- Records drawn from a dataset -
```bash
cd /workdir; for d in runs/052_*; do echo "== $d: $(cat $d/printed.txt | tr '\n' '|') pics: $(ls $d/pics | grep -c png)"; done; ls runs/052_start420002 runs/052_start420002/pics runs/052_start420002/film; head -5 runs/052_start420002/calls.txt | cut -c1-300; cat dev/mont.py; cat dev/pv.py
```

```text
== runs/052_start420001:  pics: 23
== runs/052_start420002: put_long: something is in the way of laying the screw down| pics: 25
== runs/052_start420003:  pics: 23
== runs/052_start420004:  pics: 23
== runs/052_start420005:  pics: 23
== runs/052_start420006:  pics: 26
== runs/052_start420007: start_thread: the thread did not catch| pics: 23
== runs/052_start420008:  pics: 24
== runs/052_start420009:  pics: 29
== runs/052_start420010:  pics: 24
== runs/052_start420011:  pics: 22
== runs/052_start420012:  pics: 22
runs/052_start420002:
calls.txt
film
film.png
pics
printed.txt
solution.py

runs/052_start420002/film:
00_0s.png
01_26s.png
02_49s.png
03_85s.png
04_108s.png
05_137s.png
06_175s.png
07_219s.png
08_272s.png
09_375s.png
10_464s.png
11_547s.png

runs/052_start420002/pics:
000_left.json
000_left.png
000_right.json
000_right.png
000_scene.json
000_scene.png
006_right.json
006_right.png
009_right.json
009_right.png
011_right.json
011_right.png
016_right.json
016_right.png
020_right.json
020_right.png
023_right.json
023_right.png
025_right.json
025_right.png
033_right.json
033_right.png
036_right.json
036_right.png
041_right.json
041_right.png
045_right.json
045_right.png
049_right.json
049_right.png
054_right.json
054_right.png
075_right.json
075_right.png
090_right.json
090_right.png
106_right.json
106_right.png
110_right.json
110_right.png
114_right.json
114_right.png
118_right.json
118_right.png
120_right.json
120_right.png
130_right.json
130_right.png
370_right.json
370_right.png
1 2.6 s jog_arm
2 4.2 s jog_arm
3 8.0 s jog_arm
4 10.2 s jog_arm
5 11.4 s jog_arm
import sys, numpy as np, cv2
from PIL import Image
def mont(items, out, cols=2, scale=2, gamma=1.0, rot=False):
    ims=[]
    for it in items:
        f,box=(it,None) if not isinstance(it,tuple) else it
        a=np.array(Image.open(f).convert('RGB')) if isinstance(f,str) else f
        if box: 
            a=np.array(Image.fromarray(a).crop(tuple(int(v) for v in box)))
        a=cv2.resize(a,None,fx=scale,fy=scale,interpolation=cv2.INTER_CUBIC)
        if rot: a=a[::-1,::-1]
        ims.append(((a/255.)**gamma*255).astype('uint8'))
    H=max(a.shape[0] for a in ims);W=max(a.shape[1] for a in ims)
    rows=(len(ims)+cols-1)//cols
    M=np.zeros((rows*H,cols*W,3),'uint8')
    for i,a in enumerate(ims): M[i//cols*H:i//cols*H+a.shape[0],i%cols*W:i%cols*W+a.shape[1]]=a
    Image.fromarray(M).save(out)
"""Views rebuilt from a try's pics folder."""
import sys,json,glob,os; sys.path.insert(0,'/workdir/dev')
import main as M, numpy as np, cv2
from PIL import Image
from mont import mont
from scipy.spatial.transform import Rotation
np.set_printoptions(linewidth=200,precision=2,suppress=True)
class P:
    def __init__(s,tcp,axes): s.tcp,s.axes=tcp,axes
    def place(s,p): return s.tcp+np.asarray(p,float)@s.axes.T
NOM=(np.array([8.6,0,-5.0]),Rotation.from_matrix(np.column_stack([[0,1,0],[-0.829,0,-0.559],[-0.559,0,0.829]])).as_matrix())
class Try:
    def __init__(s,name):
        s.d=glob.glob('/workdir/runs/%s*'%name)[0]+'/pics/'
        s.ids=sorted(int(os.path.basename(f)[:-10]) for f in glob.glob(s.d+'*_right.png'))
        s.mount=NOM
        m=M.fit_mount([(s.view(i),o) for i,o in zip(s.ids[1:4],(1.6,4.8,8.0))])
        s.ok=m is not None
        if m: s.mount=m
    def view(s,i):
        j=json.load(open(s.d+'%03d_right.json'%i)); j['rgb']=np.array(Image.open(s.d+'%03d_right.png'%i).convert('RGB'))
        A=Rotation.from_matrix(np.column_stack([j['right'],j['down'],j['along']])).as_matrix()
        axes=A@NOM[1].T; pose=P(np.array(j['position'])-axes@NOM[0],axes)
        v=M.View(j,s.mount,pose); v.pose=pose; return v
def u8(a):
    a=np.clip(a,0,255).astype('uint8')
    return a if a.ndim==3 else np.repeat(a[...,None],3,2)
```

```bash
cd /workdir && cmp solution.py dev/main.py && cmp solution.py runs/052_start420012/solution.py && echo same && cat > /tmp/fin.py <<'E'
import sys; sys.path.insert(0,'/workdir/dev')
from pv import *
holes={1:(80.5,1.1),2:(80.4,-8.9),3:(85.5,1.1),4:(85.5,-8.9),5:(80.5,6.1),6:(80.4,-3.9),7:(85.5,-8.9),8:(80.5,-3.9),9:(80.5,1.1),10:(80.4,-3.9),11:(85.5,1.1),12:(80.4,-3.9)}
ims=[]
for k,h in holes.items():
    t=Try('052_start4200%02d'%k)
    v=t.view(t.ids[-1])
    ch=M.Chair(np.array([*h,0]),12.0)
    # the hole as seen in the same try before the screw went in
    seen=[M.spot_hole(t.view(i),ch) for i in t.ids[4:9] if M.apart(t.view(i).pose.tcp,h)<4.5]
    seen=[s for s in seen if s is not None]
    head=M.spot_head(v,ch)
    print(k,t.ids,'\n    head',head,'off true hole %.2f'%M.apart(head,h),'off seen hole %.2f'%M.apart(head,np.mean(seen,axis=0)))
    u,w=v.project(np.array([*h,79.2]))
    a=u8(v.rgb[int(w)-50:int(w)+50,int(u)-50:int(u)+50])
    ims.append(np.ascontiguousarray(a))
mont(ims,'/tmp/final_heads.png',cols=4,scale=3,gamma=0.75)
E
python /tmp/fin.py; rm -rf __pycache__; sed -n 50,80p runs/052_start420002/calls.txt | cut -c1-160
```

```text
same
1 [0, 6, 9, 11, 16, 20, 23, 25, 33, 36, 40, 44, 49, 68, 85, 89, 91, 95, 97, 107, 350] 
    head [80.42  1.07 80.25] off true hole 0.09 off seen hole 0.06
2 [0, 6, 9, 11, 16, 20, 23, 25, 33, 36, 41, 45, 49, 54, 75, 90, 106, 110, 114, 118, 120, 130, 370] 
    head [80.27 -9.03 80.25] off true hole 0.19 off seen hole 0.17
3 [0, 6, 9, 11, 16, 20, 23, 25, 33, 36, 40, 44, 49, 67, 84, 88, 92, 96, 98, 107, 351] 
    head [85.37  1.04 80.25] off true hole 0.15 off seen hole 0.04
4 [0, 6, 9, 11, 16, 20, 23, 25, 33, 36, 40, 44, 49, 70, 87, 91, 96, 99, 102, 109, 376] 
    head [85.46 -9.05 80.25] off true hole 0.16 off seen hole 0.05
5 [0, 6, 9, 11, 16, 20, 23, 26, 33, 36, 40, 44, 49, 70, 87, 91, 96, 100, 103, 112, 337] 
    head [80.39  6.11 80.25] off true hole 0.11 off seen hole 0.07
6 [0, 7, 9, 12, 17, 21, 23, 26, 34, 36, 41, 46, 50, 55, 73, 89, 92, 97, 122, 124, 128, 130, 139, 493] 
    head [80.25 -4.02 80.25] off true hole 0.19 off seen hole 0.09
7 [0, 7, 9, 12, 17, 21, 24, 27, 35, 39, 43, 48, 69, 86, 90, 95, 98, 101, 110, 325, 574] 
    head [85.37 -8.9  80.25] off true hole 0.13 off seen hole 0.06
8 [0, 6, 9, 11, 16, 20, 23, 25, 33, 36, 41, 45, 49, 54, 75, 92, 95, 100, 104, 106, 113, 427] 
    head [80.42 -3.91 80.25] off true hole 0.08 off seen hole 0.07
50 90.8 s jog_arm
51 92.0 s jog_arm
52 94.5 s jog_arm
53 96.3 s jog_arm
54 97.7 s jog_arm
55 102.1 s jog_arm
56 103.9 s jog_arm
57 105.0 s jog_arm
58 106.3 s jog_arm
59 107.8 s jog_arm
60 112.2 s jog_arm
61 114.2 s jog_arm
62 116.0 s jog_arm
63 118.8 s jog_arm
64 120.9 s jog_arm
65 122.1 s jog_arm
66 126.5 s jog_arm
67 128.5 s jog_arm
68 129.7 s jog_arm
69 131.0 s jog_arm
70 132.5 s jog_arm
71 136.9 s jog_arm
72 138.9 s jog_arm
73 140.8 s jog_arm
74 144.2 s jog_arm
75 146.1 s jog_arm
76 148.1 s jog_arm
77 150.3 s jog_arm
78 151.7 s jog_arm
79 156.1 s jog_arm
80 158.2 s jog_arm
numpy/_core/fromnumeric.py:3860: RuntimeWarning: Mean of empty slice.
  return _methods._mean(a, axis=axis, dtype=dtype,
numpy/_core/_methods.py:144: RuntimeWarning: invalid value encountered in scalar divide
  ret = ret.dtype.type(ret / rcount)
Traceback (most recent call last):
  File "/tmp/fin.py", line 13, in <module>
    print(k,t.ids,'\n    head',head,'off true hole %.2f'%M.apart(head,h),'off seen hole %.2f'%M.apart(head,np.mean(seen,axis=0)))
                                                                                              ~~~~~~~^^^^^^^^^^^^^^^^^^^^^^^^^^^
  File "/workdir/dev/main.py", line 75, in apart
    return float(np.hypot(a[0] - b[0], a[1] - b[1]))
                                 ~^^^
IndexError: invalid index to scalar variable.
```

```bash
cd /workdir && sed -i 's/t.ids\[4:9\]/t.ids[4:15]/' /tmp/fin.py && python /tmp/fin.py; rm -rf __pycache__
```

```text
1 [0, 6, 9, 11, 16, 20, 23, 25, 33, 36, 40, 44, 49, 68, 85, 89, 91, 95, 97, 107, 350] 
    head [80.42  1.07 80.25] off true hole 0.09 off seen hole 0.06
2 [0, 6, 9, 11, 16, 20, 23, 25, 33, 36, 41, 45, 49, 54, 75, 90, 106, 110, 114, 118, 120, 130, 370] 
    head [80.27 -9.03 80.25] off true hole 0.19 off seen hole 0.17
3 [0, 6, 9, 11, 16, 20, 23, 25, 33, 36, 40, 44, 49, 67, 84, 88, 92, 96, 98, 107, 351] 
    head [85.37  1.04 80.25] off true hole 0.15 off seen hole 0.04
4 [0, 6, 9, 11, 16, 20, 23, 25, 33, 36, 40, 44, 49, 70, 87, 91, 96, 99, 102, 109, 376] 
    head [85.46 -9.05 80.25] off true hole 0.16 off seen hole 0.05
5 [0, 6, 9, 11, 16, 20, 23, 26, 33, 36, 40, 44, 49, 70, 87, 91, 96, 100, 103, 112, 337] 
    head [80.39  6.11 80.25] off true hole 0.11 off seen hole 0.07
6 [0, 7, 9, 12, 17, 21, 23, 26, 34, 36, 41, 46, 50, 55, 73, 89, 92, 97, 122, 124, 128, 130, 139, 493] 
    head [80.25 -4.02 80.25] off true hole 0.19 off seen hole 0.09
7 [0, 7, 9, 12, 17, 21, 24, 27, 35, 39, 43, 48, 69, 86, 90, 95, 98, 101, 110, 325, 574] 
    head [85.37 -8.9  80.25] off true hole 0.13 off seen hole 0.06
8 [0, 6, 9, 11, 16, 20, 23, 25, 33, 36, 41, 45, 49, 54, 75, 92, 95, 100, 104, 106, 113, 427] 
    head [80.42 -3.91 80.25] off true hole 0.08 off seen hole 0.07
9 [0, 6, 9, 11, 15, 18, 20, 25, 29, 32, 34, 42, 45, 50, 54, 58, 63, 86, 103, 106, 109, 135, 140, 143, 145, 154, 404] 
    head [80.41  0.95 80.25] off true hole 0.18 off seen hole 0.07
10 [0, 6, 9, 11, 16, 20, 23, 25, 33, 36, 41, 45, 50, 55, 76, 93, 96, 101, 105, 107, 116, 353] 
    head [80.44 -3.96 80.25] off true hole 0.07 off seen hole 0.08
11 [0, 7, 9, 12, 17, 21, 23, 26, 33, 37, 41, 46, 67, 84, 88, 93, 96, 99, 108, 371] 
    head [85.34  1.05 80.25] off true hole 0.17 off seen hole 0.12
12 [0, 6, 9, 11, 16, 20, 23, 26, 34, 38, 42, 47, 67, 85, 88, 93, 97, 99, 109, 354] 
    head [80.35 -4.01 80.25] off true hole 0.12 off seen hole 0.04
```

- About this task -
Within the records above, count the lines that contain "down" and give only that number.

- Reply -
2